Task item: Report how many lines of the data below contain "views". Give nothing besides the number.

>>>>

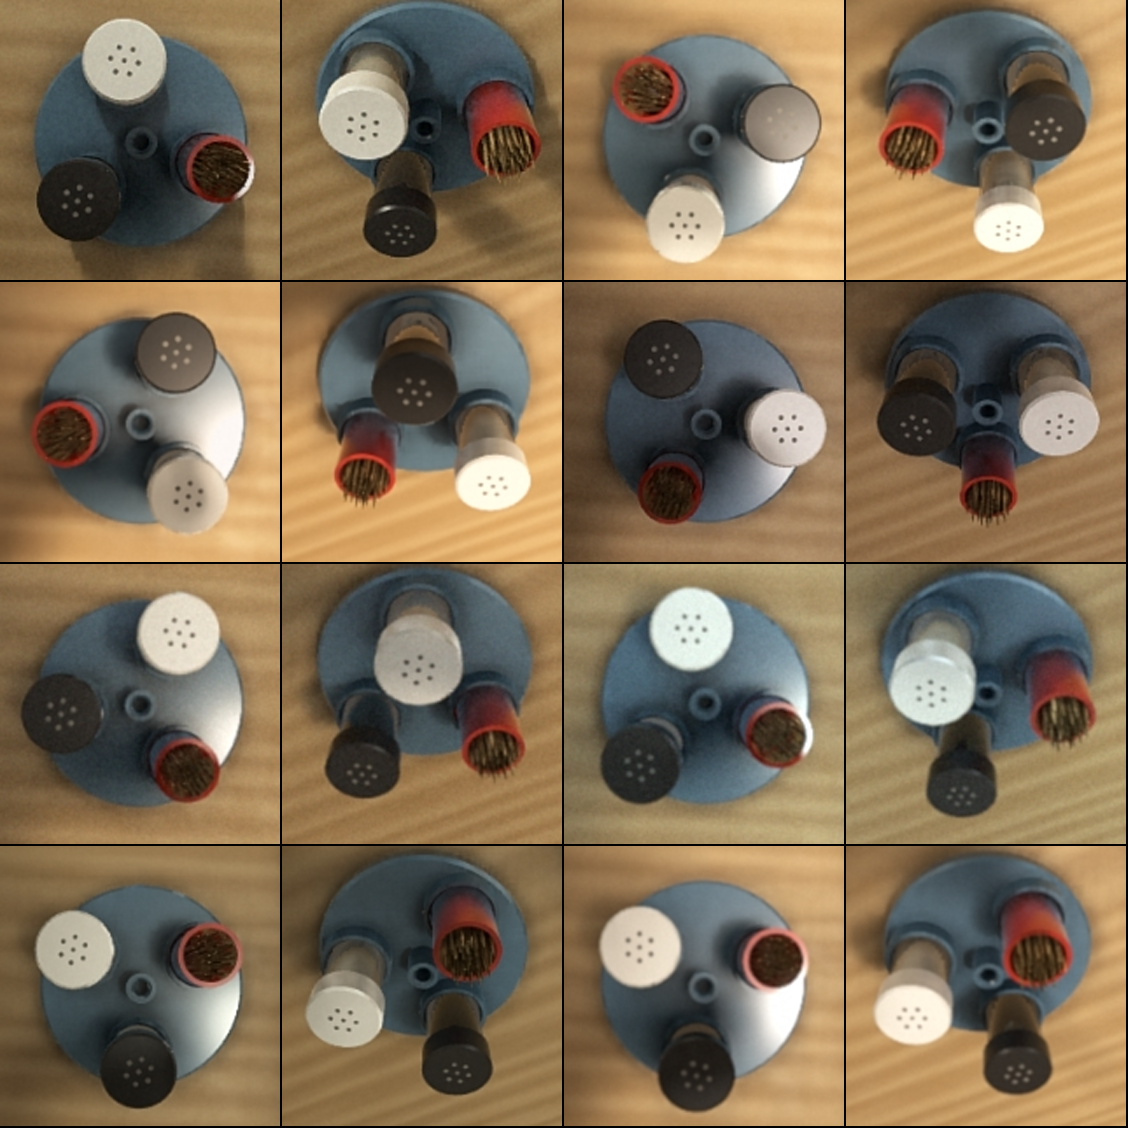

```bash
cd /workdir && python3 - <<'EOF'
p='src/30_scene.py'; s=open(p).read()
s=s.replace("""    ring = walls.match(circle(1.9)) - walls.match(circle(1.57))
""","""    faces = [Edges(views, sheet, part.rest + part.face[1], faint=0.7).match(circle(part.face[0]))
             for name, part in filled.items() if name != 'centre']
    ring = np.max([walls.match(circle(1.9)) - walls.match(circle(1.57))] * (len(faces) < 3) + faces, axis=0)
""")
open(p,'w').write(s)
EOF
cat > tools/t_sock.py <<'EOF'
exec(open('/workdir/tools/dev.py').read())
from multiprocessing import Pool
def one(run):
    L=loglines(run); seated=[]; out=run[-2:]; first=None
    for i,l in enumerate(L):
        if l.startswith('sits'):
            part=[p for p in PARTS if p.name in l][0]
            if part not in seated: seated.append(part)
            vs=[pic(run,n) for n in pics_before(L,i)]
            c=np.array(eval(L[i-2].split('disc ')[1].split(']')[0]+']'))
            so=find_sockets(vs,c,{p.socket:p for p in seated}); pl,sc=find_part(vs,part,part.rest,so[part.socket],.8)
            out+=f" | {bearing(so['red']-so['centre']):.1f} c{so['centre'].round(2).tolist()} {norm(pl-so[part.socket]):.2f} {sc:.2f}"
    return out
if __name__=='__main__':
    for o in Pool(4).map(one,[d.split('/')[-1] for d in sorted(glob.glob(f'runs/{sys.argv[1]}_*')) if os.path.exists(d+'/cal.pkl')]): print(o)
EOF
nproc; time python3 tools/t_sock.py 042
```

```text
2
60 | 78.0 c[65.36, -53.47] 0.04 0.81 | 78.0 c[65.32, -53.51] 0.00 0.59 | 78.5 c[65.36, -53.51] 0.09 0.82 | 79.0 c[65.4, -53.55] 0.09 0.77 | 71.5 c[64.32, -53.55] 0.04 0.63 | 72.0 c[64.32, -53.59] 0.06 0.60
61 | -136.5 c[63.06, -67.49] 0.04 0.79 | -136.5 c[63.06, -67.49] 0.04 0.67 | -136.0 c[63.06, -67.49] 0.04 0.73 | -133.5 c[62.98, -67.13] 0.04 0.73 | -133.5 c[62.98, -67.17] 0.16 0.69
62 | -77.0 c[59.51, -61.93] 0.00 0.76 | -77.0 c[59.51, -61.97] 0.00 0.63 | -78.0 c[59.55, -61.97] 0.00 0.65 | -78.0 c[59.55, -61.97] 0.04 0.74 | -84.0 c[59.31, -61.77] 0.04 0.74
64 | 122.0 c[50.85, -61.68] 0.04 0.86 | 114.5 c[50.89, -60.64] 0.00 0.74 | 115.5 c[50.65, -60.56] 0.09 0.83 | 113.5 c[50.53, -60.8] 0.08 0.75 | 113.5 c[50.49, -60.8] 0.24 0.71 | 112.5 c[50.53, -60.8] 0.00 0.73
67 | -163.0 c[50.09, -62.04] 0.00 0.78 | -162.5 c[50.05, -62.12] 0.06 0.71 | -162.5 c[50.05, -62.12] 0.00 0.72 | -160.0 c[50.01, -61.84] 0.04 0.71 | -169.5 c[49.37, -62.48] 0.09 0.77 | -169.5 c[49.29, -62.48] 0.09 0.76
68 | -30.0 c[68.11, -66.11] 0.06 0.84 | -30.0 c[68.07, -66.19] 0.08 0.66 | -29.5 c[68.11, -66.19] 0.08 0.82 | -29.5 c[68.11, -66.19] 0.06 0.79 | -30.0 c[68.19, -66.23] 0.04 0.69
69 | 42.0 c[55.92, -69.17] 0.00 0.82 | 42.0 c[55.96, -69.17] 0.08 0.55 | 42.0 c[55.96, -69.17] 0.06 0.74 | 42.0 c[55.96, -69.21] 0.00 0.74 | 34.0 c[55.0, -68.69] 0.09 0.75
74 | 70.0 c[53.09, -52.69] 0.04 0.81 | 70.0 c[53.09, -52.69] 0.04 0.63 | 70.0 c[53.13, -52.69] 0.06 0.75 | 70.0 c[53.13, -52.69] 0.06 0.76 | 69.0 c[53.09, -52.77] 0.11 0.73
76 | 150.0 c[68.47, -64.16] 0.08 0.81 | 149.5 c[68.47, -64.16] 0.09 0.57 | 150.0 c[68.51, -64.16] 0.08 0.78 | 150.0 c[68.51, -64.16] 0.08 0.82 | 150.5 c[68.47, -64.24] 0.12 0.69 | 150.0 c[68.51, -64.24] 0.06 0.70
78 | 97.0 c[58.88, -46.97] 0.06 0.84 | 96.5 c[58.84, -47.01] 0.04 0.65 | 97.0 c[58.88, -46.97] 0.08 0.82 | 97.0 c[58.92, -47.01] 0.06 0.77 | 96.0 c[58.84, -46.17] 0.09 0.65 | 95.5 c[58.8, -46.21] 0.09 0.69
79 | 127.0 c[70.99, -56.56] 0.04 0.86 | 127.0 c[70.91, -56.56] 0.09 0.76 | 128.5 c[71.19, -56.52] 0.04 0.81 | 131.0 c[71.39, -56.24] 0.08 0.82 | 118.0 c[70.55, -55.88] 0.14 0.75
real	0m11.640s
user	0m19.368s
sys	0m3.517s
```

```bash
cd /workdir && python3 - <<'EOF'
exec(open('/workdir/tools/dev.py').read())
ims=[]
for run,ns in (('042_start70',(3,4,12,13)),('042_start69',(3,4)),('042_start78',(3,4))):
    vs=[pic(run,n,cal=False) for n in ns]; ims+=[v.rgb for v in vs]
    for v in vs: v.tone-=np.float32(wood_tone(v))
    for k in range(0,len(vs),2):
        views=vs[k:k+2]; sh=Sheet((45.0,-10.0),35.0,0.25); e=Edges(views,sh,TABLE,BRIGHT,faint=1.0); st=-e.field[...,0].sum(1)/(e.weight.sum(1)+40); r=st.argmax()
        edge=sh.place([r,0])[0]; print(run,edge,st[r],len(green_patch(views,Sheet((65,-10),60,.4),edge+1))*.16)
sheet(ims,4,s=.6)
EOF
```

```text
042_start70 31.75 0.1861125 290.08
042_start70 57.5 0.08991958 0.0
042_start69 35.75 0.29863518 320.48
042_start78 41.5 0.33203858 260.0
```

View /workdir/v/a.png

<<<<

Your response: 3